Charles vit avec Rose une histoire d’amour sereine, jusqu’au jour où il fait la rencontre de sa voisine de palier, Julie. Les deux femmes, malgré leurs apparentes différences, ont beaucoup en commun, dont un penchant immodéré pour la chirurgie plastique. Les deux personnages féminins, explique Nelly Arcan, « se ressemblent étrangement. Une femme à deux têtes. On peut dire qu’il s’agit d’une même femme dont l’une réfléchit son propre état et le monde dans lequel elle vit, par sa pensée, alors que l’autre agit dans le monde. Julie pense sa propre aliénation alors que Rose s’y engloutit, va ultimement en toucher le fond par la vaginoplastie. Julie voit et Rose montre 4 ».
Après plusieurs rencontres, Charles et Julie tombent amoureux l’un de l’autre, laissant Rose au désespoir. Cette dernière se réfugie donc dans les bras de Marc, un chirurgien esthétique fortuné. Avec l’aide involontaire de son nouveau compagnon, elle va préparer un stratagème, retransformer son corps dans l’espoir de reconquérir son amour perdu.
À ciel ouvert est une réflexion sur la beauté et l’image de soi dans une société que l’on décrit souvent comme narcissique. Le livre jette un regard acerbe sur cet idéal obsédant de beauté qui incite les gens, plus particulièrement les femmes, à se dépasser et parfois même se transformer pour rester belles et jeunes à jamais.
3 Nelly Arcan, À ciel ouvert, Paris, Seuil, « Points », 2010 [2007 pour la première édition], p. 50.

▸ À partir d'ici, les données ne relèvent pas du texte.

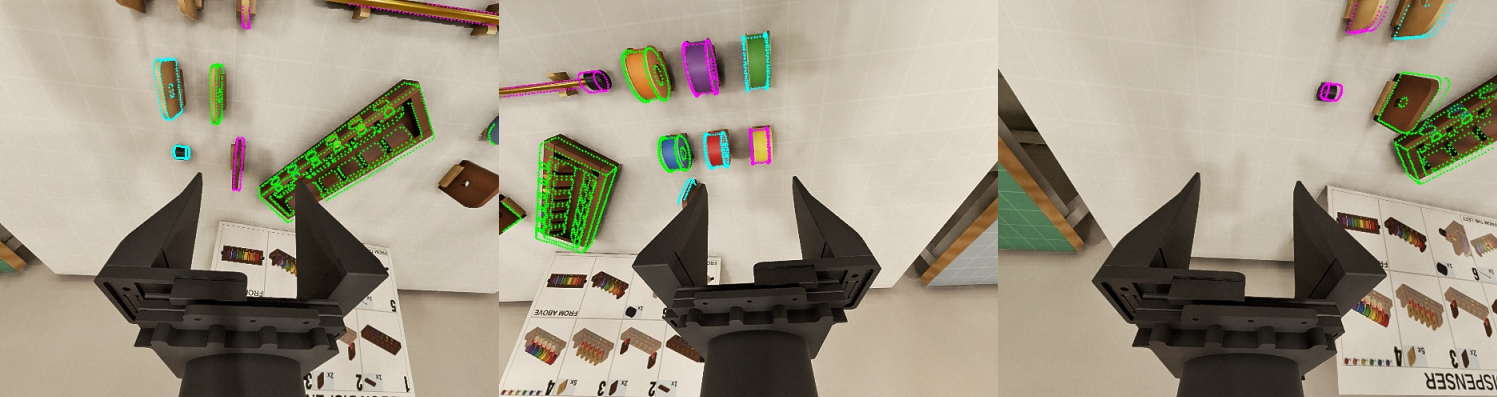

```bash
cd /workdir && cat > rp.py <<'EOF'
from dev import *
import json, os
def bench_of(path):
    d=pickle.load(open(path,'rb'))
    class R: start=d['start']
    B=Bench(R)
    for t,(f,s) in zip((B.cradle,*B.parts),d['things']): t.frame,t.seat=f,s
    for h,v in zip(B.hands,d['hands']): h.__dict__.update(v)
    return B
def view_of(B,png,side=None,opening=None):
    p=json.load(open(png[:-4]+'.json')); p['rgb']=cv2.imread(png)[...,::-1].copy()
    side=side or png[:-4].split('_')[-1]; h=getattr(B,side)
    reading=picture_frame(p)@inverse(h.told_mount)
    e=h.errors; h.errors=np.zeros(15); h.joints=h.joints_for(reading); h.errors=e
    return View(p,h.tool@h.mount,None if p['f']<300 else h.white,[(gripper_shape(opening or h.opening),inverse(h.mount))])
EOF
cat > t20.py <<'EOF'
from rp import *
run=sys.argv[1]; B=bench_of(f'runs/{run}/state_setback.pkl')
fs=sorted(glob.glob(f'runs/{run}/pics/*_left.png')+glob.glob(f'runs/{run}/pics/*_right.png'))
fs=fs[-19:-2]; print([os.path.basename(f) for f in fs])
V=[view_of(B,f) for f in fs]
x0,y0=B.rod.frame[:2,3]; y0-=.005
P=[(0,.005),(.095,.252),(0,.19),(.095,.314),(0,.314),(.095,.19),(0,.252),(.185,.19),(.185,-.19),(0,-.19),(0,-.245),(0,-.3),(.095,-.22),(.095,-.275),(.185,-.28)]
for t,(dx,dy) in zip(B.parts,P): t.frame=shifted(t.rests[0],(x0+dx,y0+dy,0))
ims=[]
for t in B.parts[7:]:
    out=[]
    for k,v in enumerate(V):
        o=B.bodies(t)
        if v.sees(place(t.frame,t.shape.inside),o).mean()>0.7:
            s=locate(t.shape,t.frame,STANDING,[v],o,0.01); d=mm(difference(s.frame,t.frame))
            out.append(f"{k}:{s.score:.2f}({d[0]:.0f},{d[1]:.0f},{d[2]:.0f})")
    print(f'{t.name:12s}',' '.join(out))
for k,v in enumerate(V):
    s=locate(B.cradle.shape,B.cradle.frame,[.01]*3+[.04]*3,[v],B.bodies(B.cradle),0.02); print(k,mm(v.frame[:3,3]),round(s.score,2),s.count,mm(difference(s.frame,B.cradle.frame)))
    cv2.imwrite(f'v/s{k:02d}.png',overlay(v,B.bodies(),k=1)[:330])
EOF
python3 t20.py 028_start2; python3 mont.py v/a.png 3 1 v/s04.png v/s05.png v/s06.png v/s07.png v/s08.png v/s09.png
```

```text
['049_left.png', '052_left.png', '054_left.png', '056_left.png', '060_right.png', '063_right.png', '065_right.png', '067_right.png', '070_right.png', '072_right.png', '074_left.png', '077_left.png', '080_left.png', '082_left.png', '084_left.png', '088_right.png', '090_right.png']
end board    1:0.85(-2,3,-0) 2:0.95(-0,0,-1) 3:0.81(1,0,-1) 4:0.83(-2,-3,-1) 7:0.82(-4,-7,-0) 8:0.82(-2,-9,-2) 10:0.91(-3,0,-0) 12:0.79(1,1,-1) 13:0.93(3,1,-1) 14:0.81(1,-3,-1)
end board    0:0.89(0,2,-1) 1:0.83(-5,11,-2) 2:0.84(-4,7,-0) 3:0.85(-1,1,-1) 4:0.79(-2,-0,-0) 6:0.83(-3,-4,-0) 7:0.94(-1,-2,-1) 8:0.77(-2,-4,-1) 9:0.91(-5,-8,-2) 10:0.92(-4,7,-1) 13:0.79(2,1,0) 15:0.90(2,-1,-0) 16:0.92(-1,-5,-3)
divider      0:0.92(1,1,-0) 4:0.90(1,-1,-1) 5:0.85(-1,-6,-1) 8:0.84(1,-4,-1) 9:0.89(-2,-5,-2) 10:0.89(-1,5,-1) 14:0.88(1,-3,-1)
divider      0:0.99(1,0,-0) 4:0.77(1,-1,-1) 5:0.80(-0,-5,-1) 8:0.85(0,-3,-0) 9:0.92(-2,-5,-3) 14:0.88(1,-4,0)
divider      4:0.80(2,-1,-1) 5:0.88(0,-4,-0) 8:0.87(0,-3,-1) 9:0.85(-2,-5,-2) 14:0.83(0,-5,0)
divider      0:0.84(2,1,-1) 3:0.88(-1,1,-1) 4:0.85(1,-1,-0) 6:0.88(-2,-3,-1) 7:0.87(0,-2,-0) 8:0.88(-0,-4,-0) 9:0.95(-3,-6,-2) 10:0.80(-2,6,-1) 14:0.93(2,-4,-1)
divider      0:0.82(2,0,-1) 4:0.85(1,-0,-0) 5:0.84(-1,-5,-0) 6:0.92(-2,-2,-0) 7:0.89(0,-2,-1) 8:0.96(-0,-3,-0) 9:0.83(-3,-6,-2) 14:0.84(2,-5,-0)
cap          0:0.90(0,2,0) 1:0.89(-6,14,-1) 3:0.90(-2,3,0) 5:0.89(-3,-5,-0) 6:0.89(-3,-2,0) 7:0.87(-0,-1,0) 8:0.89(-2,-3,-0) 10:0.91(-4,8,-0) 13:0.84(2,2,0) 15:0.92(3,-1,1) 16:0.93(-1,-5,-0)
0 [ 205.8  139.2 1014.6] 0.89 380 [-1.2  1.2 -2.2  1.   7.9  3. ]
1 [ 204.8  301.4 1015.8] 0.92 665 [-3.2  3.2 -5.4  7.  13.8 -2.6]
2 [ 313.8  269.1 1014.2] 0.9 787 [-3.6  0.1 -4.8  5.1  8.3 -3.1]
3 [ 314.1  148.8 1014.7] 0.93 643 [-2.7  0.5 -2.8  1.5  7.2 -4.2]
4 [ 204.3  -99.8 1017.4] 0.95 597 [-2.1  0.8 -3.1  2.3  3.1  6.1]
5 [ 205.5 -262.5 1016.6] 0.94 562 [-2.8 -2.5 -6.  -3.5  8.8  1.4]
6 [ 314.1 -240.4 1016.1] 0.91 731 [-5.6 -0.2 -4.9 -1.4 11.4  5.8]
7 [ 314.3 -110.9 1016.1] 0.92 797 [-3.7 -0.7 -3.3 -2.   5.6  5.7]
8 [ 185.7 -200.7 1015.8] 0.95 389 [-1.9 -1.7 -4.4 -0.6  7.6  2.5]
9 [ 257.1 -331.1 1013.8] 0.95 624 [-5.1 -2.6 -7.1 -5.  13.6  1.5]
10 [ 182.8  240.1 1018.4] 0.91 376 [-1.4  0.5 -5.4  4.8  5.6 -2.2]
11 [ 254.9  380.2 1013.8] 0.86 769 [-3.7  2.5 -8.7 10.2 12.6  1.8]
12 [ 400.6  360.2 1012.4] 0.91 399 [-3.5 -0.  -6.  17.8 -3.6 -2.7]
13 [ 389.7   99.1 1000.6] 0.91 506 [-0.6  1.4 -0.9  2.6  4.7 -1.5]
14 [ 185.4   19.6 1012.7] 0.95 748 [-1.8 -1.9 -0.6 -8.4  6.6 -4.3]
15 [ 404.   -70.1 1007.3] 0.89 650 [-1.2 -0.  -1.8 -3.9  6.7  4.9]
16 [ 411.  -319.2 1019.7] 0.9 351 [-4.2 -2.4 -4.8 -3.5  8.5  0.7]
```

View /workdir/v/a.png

4 Mélikah Abdelmoumen, op. cit.
INTERPRÉTATIONS
À la différence de Folle et de Putain, dans lesquels les thèmes sont amenés par le monologue d’une narratrice, À ciel ouvert fait porter les enjeux thématiques par trois personnages principaux « qui les incarnent à travers leurs motivations, et les évènements qui les font bouger 5 ». Ces thèmes, Arcan les énonce comme suit : « […] l’aliénation des femmes à une marche à suivre commandée par une promotion massive de leur corps, l’énigme du désir sexuel des hommes perçu comme inépuisable et rejetant, et la rencontre de ces deux réalités dans un monde où la sexualité, surinvestie, est ouvertement marchandée 6 ».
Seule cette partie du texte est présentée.